The combination of both Y and X axis scaling is increasingly a good choice for bifurcated networks which split "core" networking from "app" networking. The core network usually provides a significantly capable load balancing service managed by the network team while the app network includes app proxies or virtual ADCs that are managed by operations or developers.
While this pattern can be implemented on monolithic applications, particularly monolithic web applications that rely on URI-based interactions, care must be taken with respect to state. That is, one cannot simply route to service B for "checkout" when it depends on session-level data that may be stored already in service A or C. Shared nothing application architectures do not lend themselves well to sharding strategies based on application function or content type. Rather, such applications should be scaled using a more traditional approach. Shared session application architectures, however, are very well suited to this type of scalability strategy because the application state is shared across instances, and all services will have access to the necessary data.

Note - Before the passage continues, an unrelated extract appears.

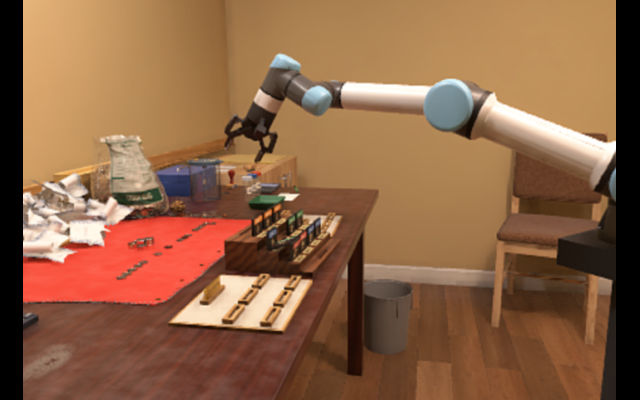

Z-axis scaling is a cross between X and Y scaling strategies, using a data sharding-based approach. This strategy is commonly used to shard databases, but can also be used to scale monolithic applications based on some user characteristic.
Z-axis scaling is like X-axis scaling in that it relies on cloning of application instances. The difference is that some other component - like an app proxy or ADC - is responsible for distributing requests based on some other information, like the data being requested or the user identity. As long as the data is accessible to the app proxy or the ADC (increasingly iintermediaries have the ability to reach out and query databases or directories to obtain additional information)
When using Z-axis scaling each server runs an identical copy of the code. In this respect, it’s similar to X-axis scaling. The big difference is that each server is responsible for only a subset of the data. Some component of the system is responsible for routing each request to the appropriate server. One commonly used routing criteria is an attribute of the request such as the primary key of the entity being accessed. Another common routing criteria is the customer type. For example, an application might provide paying customers with a higher SLA than free customers by routing their requests to a different set of servers with more capacity.
This pattern is also useful for premium access policies, where certain users or customers are afforded higher performance guarantees.These instances may be further augmented with additional services or scaled out faster to improve performance. Only certain customers are allowed to access these "gold" instances, and such determinations might be made based on API key, cookie value, or membership in a specific group as determined by a database or directory lookup.
The point is that the scaling strategies associated with application architecture can be duplicated and/or augmented by the use of a app proxy or ADC. It is almost always the case that such an intermediary will be necessary to scale an application. That's because reality is that it's just as bad to let network logic (routing) seep into business logic as it is business logic to seep into the presentation (GUI) layer.
Keep your logics separate, and use the tools available to act on the scaling strategy best suited for your application or service.